Tomatoes like a rich, well-drained soil. It's important to add new soil and amendments to the garden area where tomatoes are grown each season, and to rotate nightshade crops, to benefit from optimal soil nutrition. The Celebrity tomato does best in a slightly acidic soil. You may also want to consider companion plantings best for tomatoes.

Light

Two words: full sun. Celebrity tomatoes should be grown in full sun.

Water

Watering at the base of the plant with a watering can or drip hose, instead of using a sprinkler or hose from above, is recommended to help prevent spread of blight or disease. (Rain is good too!) Water in the morning or evening on dry days, and avoid watering during the hottest part of the day in summer. Tomatoes like plenty of water, but they do not like wet feet. If your tomato plants are pot grown they will need to be watered more often. Good drainage is essential to prevent root rot and overwatering may cause leaves to turn yellow.

Temperature and Humidity

The ideal temperature for tomato plants to blossom, fruit and ripen falls in the 70 to 85 degree F. range. Being such a hardy plant, variations in temperature probably won't do too much damage to Celebrity tomato plants, but if a heat wave crops up, be sure to water with cool water in the morning and again in the evening so the foliage doesn't dry out. Too much humidity may increase susceptibility to mold or mildew, but the Celebrity has been bred to resist such problems. Even though Celebrity is more a bush type of plant, it is important to leave plenty of space between tomatoes planted in a row in the garden. Good air circulation will help prevent many of the disease problems that plague your plants.

Common Pests and Diseases

This hardy hybrid plant is resistant to verticillium wilt, fusarium wilt, and tobacco mosaic virus, as well as nematodes. Tomato fruits are tempting to birds and small wildlife, so you may need to protect them with netting if this is a problem in your garden.

Growing Celebrity Tomatoes from Seed

With the right set up, growing tomatoes from seed is fairly straightforward. Germination will be dependent on light, heat and moisture but most tomato seeds have a good germination rate. Use a seed starting mix and follow the instructions on the seed packet. A greenhouse is ideal for starting seeds for the vegetable and flower gardens but you can grow tomatoes from seed in a sunny windowsill. Once the seedlings emerge, they will begin to reach for the sun, so remember to turn the pots regularly to keep the plants from becoming leggy.
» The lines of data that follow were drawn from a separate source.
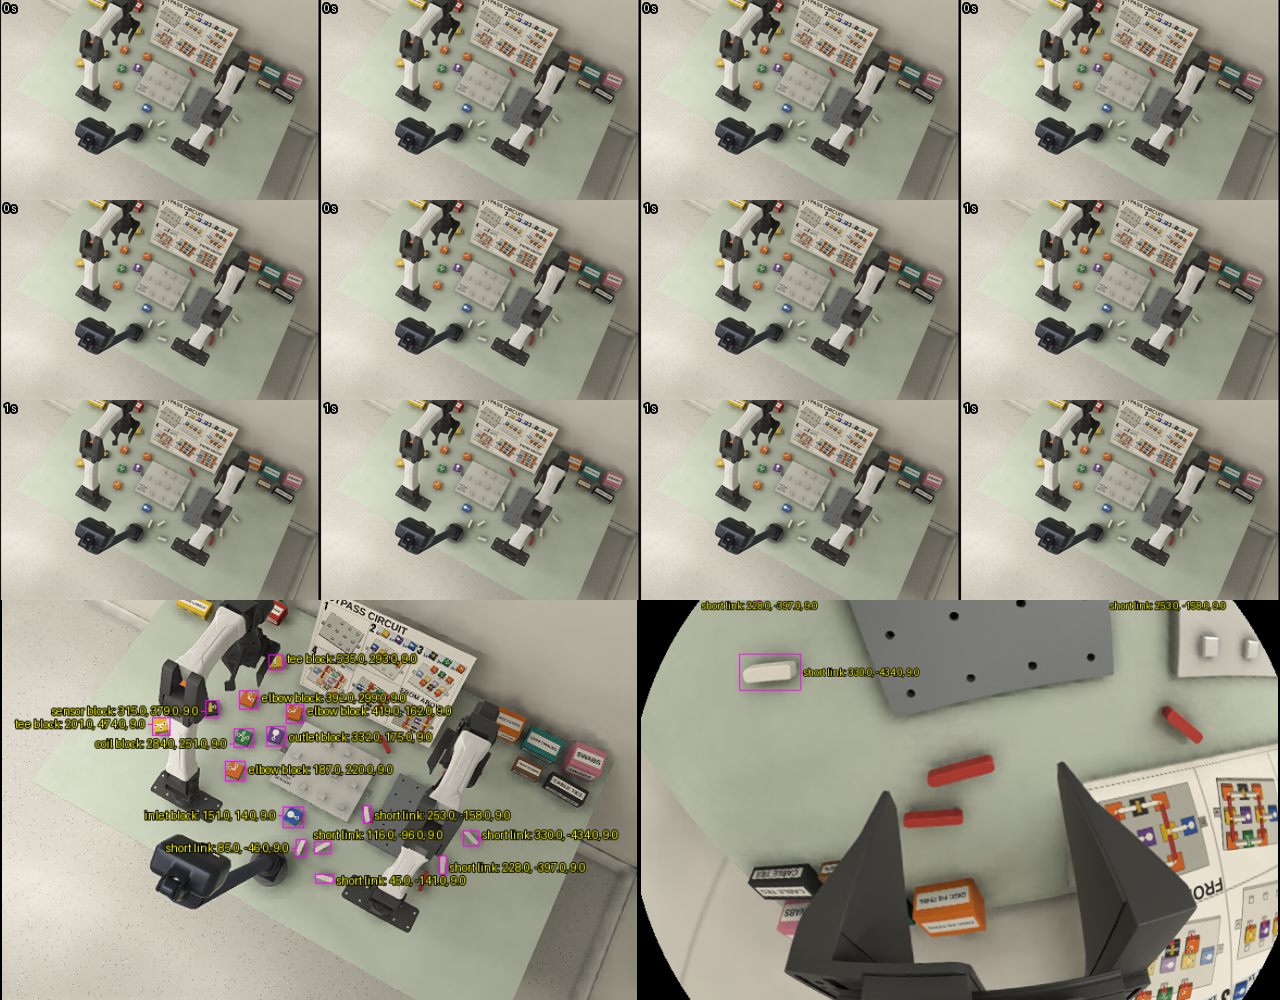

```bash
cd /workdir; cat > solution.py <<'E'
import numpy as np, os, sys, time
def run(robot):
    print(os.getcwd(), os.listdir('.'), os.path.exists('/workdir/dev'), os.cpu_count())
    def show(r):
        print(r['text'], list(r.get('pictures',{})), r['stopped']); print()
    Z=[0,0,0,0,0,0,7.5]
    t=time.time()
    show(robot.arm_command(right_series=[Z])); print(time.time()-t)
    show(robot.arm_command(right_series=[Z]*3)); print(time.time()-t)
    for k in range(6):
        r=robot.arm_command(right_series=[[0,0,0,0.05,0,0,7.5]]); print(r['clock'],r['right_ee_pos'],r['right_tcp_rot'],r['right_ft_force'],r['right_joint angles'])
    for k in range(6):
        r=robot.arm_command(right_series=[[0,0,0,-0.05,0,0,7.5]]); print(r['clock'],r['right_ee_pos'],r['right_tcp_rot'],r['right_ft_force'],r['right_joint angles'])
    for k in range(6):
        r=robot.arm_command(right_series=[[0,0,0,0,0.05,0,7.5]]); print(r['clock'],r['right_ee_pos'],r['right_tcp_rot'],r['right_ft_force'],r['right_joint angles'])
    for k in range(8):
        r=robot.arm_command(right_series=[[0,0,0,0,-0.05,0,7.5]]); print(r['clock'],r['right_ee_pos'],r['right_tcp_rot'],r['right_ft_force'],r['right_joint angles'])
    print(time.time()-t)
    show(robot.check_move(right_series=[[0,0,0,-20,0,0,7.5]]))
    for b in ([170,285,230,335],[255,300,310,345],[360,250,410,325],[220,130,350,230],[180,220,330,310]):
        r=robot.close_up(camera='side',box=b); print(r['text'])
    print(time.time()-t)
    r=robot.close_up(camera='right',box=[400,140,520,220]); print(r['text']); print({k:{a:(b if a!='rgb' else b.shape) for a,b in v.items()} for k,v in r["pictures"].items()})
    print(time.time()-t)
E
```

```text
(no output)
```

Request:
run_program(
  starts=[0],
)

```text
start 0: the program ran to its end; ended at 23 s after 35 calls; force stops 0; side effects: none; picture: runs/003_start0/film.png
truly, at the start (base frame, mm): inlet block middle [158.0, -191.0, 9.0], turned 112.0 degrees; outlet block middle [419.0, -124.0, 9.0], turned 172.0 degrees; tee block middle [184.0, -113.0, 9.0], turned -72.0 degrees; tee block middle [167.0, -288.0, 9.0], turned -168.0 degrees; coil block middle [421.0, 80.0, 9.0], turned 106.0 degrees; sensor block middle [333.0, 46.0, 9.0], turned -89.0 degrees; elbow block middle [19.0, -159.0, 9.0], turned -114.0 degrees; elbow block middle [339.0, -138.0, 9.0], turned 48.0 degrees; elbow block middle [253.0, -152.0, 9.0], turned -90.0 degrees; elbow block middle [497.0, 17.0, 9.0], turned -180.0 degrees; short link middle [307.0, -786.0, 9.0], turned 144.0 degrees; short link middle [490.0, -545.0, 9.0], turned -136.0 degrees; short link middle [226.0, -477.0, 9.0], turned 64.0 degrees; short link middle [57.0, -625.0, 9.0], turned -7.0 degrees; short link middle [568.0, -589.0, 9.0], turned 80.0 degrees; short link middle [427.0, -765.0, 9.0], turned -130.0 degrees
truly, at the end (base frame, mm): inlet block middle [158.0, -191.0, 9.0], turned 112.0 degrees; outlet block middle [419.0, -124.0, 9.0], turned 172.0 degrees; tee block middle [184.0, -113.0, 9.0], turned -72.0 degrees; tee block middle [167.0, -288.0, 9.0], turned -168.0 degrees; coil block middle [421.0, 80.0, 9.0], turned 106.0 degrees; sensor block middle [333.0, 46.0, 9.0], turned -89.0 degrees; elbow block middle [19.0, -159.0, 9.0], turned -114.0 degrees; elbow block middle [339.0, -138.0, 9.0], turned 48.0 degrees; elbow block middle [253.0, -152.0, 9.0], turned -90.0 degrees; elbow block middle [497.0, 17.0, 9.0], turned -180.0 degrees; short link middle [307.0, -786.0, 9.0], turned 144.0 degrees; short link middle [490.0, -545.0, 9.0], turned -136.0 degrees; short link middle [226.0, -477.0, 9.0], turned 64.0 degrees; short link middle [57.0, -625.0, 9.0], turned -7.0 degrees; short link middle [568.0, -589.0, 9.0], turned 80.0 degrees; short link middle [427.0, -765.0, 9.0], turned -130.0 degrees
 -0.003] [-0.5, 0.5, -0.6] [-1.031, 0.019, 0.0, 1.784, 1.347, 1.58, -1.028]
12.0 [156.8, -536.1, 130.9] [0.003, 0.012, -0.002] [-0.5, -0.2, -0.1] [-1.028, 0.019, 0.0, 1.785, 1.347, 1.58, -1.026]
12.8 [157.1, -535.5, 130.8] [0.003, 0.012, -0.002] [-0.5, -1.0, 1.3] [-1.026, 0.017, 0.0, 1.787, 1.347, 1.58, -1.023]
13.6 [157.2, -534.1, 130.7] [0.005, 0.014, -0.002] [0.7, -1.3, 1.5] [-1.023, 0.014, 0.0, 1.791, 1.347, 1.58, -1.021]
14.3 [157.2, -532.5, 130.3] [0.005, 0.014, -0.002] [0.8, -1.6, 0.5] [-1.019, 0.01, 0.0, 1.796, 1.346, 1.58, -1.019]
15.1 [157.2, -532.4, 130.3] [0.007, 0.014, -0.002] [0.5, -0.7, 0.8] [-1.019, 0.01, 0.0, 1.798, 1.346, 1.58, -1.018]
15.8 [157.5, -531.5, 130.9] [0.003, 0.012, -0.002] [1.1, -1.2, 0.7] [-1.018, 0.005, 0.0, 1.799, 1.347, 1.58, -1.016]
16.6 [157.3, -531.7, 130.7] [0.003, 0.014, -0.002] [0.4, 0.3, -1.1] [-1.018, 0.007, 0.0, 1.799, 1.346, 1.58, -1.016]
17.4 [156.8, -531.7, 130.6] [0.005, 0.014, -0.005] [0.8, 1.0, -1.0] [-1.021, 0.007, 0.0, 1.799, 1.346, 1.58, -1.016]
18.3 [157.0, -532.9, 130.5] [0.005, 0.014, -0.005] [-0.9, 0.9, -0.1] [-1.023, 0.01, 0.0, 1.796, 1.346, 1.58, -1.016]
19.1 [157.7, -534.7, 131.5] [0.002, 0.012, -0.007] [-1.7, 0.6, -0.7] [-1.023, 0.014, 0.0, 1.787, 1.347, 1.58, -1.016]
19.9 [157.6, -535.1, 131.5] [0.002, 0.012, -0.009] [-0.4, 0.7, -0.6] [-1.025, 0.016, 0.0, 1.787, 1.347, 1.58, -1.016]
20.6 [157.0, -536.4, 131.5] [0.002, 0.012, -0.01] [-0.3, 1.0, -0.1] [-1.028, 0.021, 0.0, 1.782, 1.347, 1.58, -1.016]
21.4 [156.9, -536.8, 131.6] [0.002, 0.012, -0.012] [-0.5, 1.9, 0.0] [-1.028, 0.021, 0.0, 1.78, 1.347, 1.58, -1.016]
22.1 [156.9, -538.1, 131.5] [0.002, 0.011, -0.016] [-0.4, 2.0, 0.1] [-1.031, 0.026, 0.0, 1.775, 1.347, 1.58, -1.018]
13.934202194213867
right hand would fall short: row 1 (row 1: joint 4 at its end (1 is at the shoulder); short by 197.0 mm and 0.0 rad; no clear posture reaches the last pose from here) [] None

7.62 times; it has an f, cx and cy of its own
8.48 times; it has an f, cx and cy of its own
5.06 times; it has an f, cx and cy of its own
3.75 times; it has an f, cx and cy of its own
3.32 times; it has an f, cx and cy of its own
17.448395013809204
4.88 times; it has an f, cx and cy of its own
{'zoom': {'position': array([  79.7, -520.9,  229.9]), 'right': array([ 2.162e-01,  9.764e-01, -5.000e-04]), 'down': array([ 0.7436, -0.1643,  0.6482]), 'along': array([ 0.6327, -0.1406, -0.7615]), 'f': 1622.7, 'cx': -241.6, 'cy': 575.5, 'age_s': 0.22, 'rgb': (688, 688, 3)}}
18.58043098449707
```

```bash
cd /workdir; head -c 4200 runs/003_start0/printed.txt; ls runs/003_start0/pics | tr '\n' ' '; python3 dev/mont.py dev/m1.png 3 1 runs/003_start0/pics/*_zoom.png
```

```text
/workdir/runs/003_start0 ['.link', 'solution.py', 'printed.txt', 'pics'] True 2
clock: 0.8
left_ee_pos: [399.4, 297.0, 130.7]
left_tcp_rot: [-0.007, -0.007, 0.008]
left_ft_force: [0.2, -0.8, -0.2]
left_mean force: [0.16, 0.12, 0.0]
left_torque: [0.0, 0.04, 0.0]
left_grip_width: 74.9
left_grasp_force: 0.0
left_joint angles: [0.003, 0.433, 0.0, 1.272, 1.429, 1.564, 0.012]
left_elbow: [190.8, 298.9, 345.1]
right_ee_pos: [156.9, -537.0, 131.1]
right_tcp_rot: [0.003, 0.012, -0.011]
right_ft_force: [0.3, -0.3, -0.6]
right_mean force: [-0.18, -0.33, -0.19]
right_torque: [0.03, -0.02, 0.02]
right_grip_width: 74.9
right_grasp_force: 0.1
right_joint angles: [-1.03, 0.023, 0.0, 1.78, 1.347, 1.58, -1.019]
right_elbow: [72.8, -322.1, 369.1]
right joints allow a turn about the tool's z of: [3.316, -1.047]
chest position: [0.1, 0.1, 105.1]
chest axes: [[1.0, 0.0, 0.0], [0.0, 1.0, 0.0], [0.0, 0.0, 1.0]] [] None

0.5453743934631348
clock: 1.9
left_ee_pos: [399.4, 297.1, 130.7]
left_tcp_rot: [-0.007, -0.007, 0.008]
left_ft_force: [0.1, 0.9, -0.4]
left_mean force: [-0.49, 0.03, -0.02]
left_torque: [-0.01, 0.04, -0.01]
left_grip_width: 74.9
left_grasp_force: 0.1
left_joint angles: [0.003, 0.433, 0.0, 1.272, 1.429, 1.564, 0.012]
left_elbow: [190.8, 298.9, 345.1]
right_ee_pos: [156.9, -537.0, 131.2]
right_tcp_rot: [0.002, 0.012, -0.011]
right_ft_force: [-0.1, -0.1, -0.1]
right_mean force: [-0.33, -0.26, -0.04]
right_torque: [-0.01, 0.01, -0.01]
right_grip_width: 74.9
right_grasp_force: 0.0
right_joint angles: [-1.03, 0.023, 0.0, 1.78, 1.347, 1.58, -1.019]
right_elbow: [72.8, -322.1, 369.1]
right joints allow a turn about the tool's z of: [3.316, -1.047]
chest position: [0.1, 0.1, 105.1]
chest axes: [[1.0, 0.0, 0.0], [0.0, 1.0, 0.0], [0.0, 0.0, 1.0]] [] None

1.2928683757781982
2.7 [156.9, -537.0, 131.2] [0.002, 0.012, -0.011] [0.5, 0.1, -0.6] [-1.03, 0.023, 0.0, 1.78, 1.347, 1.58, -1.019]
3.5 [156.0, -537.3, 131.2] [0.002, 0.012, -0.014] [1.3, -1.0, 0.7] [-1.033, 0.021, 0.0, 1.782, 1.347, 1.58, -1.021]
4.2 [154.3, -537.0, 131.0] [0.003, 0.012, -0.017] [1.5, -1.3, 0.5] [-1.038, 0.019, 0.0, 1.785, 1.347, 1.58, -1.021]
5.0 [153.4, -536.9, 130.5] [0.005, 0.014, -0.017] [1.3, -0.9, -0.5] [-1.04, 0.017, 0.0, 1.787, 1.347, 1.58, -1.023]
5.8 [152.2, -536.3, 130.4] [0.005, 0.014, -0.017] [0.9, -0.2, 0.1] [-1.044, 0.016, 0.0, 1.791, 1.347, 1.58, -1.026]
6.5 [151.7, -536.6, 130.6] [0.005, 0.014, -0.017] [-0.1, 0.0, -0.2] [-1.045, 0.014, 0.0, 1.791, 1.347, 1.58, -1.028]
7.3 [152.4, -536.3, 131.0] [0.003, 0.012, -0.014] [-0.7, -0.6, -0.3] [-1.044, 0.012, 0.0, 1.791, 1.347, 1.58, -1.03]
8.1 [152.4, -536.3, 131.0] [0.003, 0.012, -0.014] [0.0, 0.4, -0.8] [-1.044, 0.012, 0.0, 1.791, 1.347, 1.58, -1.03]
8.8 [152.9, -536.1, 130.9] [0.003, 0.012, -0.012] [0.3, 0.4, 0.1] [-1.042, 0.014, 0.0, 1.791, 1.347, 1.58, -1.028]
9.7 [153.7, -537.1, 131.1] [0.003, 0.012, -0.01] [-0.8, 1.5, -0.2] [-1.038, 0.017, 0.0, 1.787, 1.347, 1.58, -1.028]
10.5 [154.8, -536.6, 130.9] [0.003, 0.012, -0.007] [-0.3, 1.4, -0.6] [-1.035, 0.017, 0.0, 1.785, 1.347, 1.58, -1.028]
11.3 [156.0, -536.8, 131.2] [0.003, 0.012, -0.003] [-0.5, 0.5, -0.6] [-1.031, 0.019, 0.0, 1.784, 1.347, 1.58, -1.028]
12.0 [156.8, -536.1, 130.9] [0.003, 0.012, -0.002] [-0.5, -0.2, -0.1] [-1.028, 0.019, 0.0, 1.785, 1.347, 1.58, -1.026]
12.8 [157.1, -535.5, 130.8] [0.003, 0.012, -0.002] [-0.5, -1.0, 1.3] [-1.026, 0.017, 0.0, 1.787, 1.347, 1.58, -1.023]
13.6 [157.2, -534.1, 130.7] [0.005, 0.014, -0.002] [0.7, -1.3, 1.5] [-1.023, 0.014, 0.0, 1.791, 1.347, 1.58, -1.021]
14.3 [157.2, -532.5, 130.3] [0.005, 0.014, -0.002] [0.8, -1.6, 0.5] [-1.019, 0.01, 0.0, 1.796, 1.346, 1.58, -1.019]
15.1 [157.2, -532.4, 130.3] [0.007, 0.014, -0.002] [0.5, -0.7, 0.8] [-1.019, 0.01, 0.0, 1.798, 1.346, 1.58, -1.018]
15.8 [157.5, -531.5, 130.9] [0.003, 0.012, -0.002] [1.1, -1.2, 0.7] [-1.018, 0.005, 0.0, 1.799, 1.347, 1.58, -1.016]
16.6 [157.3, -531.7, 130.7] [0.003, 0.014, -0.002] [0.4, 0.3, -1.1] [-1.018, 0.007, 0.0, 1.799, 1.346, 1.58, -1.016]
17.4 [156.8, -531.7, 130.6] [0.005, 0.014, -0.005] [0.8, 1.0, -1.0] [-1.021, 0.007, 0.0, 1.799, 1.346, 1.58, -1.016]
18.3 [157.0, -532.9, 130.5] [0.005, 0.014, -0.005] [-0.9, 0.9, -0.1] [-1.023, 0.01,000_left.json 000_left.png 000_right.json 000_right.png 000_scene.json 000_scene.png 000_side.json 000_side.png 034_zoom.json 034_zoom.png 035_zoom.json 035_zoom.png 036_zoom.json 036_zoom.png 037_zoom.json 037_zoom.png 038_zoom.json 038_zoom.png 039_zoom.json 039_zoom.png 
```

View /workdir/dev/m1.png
You will need to harden off your tomato seedlings before planting them in the garden. You can accomplish this by exposing them to outdoor temperatures for increasingly longer periods of time over a week or several days. Choose good-sized containers for transplanting your seedlings, or plant in your garden once the seedlings are at least six inches tall, and all danger of frost has passed.

Potting and Repotting

Most tomatoes grow easily in containers, with a few simple guidelines to follow, and Celebrity tomatoes are no exception. The most important tip for growing tomatoes in pots is to make sure the pots are big enough! Tomato root systems require a good amount of space and good drainage. Once transplanted a light watering will help avoid transplant shock. When you are ready to plant out in the garden, dig a deep hole and remove the seed leaves and up to several sets of lower leaves depending on the size of your seedlings. You can bury up to a third of the plant in the soil which encourages a strong root system and helps the roots take up available water.

Tip

The story would not be complete without talking about taste and most of us who grow tomatoes in the home garden want a tomato with flavor. Most hybrids, including Celebrity will not stand up to heirloom varieties in this regard, but Celebrity is considered to have robust flavor with a nice balance between sweetness and acidity. The versatility of this hybrid, which can be utilized for canning, fresh eating, and sauces, along with its excellent disease resistance make it a variety worth the space in your vegetable garden.